The individual was also active in the Singapore Jewish community and central Synagogue, had Friday evening meals with other congregants there, helped with festival activities and special activities for children, was elected to the managing board of the synagogue and was chairman of its computer committee.
For Singapore tax purposes, the individual was classified as a Singapore resident from the date he arrived to live there (June 1, 2001) and duly reported and paid Singapore taxes from that time onward.
When asked why Singapore, the individual replied that he is happy to be there, the place encourages enterprise and is a business paradise.
He did not regard himself as resident anywhere else socially.
When asked about his wife not joining him to live in Singapore, he explained that they decided, after long conversations, to live in a way that would let each one realize their own ambitions and abilities and have their own center of living.
What was the issue? The issue in the case was whether the individual was fiscally resident in Israel in the years 2001-2005, as claimed by the ITA , given that his wife lived in Israel in those years. The ITA claimed that the individual’s absences from Israel were all temporary and not permanent and ongoing.
The Supreme Court’s decision The Supreme Court upheld an earlier judgment of the District Court.

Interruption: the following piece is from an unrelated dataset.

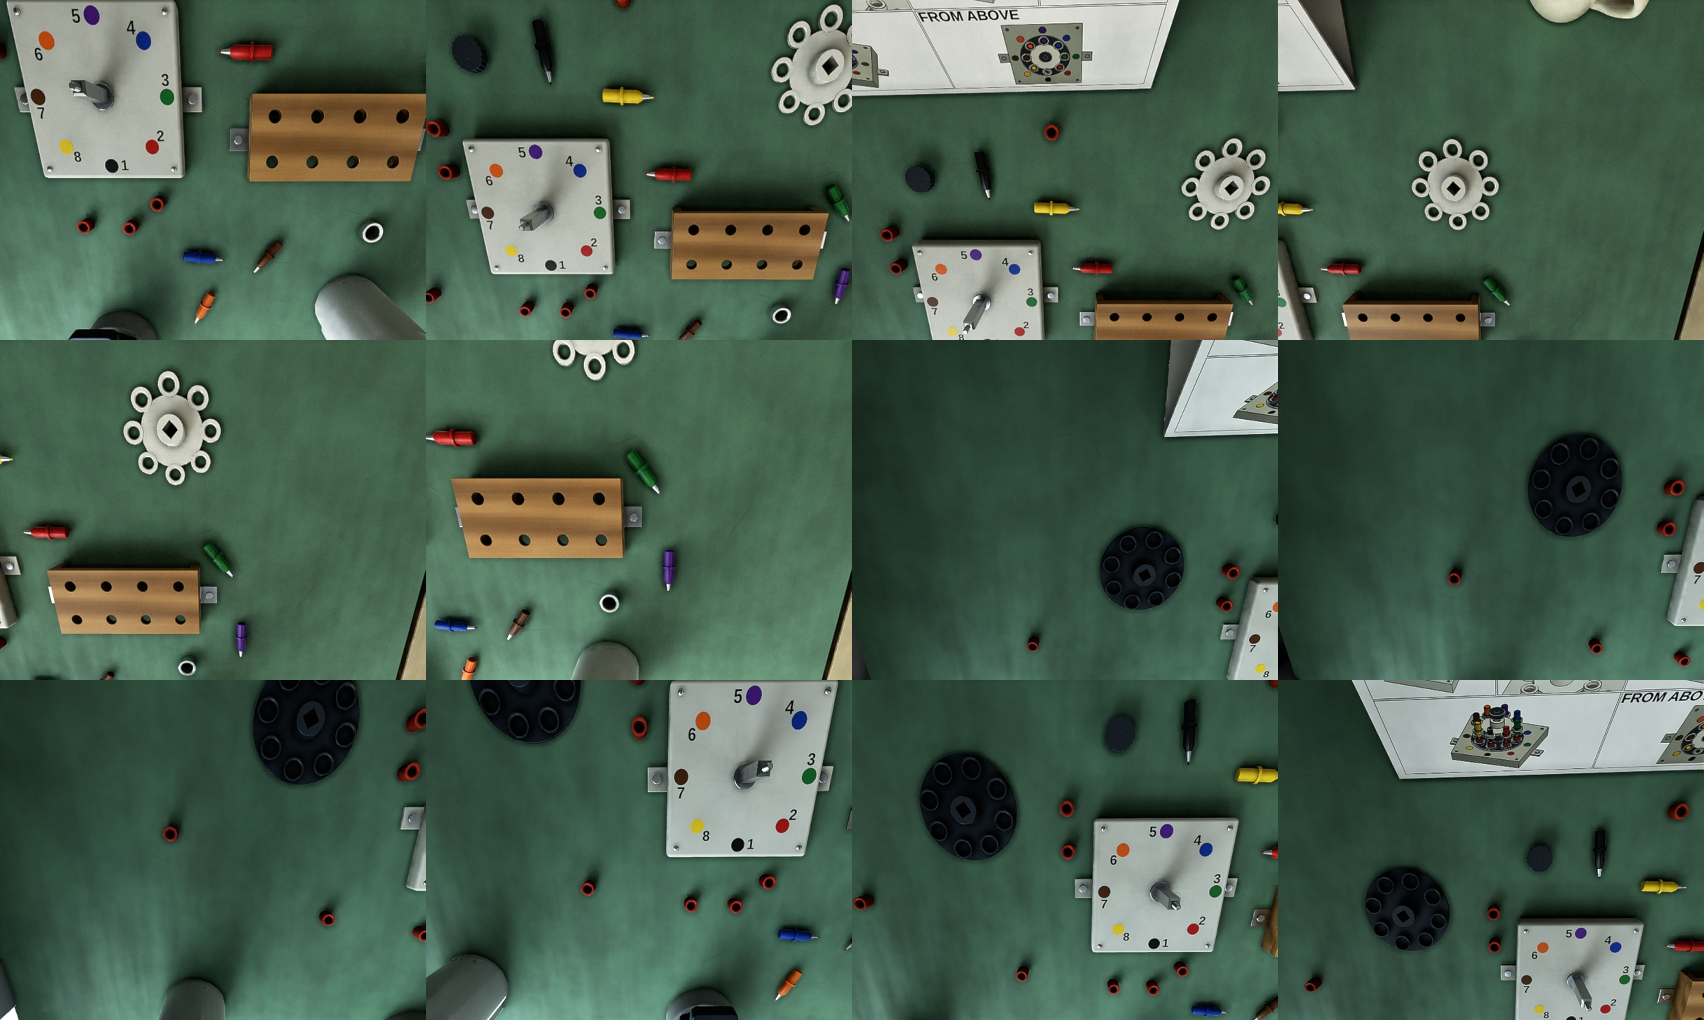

With regard to 2001-2002, the court followed the decision in the Arye Gonen case in the Supreme Court as allowing the “center of living” test of residence to be applied as accepted practice in Israel even before it was enacted in 2003.
Therefore, the court ruled that the individual was resident in Israel in 2001 because he was present in Israel 224 days. As for the years 2002-2005, the court ruled that although he was present in Israel more than 425 days over every period of three years, he managed to rebut the presumption in the law that he was resident in Israel.
Based on the facts presented, he was a Singapore resident because most of his ties were to Singapore and therefore his center of living was in Singapore. The court noted that his property and other rights were derived on the past when he was an Israeli resident.
Moreover, although the center of living and permanent home of a person is usually where his family live, experience shows there are families who choose to live differently. It is not uncommon for parents to live in one country and children in another country after they grow up. In this case, the parents also decided to maintain separate lifestyles.
Therefore, the court ruled that the individual had proved his center of living was in Singapore, and he was a Singapore resident for tax purposes in 2002-2005.
Comments A number of comments come to mind.
First, the case shows that a couple can be fiscally resident in different countries if they have different centers of living.
Second, the courts upheld the precedent in the earlier Supreme Court case of Arye Gonen, which the ITA had tried to ignore for a number of years.
Third, the case shows it is not enough to be a nonresident of Israel; it is necessary to prove another country of residence – in this case Singapore.
Therefore, Israelis who become globetrotters with no fixed abode anywhere are likely to remain fiscally resident in Israel. The same applies to business people who work abroad Sundays to Thursdays but flock back to their spouse and kids every weekend and festival.
Finally, if you do succeed in moving your fiscal residence away from Israel, beware of the Israeli exit tax; this is really capital-gains tax at rates of 25 percent to around 50% on your assets as if you sold them one day before your departure.
As always, consult experienced tax advisers in each country at an early stage in specific cases.